Although I have a lot of stuff in my flat for Layla, including a bed, there is a big difference between what is adequate for one night sleeping over a week, and what is suitable for full-time residence. Her child-bed, for instance, is in my back room, which is also the access route to the kitchen, so that when she is in bed, I can't use the kitchen without disturbing her, which makes it difficult both to get on with stuff in the evenings and to get ready for work in the mornings – it is also the only room in the house with decent wifi, which is one of the reasons I'm not online much even after she's asleep in the evenings (another being that I'm just generally really frazzled at the moment). And there isn't much I can do to change any of that, this being a one-bedroom flat and a temporary arrangement, although I have replaced the decorative curtains in that room, which let in a lot of light, with blackout curtains, so that she gets a better night's sleep. Layla doesn't have a wardrobe here, so has to live out of an overnight bag, which must be constantly checked to make sure we don't run out of anything, since given that she goes back and fore between my house and hers every day, her clothes also migrate to and from, sometimes randomly depending on where she gets changed any given day! If we have a lift back to my house from hers, the pushchair doesn't always come with her, which means it isn't always available to me when needed. Her school is a 40-minute walk from my flat, and I don't drive. Her daily routine is not synched with my full-time work routine, and there's only so much that can be done to shift either routine.

And so on, and so on, and these are all small things, but those small things can be quite wearing over time. All of which is a long-winded way of saying that I think I am entitled to say that the last few weeks have been a bit tiring and stressful, even if the child I'm looking after isn't permanently mine. 'Parenthood is difficult and stressful' and 'looking after someone else's child unexpectedly is difficult and stressful' are not mutually exclusive statements! It isn't a competition.

But I won't belabour the point (she says, having already done so), except to add that there have been all kinds of added complications, of which Wednesday just gone is a prime example.

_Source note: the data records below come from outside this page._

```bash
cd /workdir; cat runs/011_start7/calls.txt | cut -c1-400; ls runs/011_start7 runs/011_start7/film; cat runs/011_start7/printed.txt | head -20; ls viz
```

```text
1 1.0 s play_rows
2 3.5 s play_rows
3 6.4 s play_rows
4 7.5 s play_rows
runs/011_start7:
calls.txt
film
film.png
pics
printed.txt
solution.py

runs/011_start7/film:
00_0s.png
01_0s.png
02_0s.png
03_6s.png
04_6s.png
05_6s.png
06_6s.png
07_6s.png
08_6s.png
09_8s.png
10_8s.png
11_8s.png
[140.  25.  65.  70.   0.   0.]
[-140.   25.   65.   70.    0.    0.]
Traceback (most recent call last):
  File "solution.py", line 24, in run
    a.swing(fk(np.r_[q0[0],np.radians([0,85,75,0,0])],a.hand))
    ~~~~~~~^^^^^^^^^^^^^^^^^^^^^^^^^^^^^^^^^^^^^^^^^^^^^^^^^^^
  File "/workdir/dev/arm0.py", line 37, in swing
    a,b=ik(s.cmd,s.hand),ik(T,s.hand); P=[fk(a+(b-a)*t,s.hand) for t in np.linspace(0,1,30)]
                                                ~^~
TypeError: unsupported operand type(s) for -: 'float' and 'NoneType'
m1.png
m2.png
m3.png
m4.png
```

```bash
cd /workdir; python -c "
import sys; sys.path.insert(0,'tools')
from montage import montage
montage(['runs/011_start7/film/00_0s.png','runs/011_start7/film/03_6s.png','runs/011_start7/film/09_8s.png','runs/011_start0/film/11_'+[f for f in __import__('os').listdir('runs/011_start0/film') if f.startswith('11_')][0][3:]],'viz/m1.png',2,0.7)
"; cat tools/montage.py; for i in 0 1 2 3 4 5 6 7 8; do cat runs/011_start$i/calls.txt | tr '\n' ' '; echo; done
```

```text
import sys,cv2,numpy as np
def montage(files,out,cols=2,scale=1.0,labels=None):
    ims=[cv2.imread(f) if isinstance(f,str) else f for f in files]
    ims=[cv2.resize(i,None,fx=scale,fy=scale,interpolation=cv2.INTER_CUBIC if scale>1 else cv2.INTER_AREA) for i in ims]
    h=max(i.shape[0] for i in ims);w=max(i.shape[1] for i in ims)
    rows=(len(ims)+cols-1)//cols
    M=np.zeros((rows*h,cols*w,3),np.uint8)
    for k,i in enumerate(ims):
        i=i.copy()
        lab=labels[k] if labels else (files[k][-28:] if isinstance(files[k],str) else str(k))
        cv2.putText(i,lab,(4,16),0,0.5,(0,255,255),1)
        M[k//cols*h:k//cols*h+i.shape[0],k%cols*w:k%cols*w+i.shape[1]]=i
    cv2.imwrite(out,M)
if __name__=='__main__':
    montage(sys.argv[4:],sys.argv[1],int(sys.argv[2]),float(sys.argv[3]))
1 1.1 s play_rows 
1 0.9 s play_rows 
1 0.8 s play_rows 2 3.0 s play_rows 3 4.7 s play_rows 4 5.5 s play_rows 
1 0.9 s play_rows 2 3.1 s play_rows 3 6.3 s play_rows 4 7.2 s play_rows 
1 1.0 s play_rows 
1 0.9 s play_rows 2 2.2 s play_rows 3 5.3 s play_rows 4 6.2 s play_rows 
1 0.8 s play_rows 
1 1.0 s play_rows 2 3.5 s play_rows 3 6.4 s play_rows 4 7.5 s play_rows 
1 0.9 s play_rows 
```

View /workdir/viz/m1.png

Now, since I've been back in work, we've developed a sort-of routine wherein my dad comes to my house each morning at around 7.45am – if Layla is still asleep (which she often is at that time) he sits with her while I run for the bus; if she's awake, we both get into the car and he gives me a lift to work before taking Layla back to his place for the day. Wednesday I was on a training course, so didn't have to be in till 9.30, so we'd arranged for Dad to come at 8.30 or thereabouts – a chance for a very slight lie-in, we thought! But then at 7.30am Mum phoned to ask if I could walk Layla to hers instead of having a lift, because Dad had had to go and take Chelsea to hospital, as she'd phoned to say she thought she had accidentally overdosed on paracetamol!

How do you accidentally overdose on paracetamol, you ask? Well, she had a cold, so her 'landlady' gave her some paracetamol, and every time she felt a bit rough she took a couple of pills without reference to either the clock or the instructions, because she is an idiot, and she'd suddenly realised that she had taken 29 pills in 48 hours! So Dad took Chelsea to hospital, and my arrangements for getting Layla to Mum and myself to my training course were completely up the creek.

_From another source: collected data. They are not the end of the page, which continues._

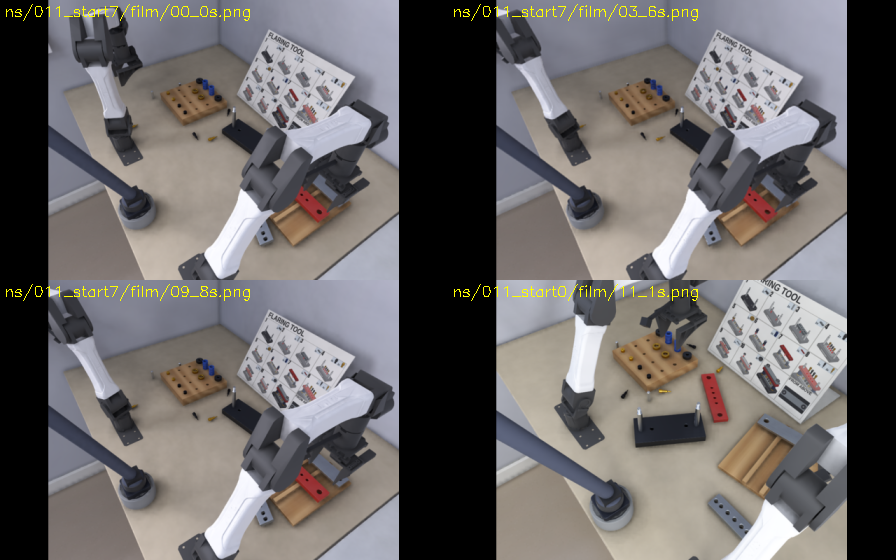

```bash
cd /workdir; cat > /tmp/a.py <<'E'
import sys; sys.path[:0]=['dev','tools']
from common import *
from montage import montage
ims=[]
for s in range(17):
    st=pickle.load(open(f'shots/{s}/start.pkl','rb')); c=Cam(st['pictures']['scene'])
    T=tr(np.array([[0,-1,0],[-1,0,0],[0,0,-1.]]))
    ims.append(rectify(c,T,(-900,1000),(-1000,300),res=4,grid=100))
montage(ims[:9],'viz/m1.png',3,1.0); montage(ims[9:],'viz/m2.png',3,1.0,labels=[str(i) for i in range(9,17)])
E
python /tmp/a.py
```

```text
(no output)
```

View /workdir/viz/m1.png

Now, I can walk to Mum and Dad's in 20 minutes, but Layla can't – and of course I didn't have the pushchair, because it had been left at their house, for the nursery run, rather than at mine, as we were supposed to be having a lift. For that matter, Layla was still asleep, because we were expecting to have another hour before we left the house. So I had to wake her up, get her breakfasted and dressed in record time (and she is Not Good At Mornings), walk her down the hill to the bus stop (a 5 minute walk for me but more than 15 minutes for her, so she grumbled and asked to be carried the whole way), bus her as close as possible to our destination (only a little over halfway, since there isn't a convenient bus that does the whole journey), and then walk the rest of the way (again complaining and asking to be carried the whole way). Then, having dropped her off, I had to run back to the bus stop, catch a bus into town, and then run across town to the training centre (another 20-minute walk, since again there isn't a convenient bus that does the whole journey), and arrived just in the nick of time!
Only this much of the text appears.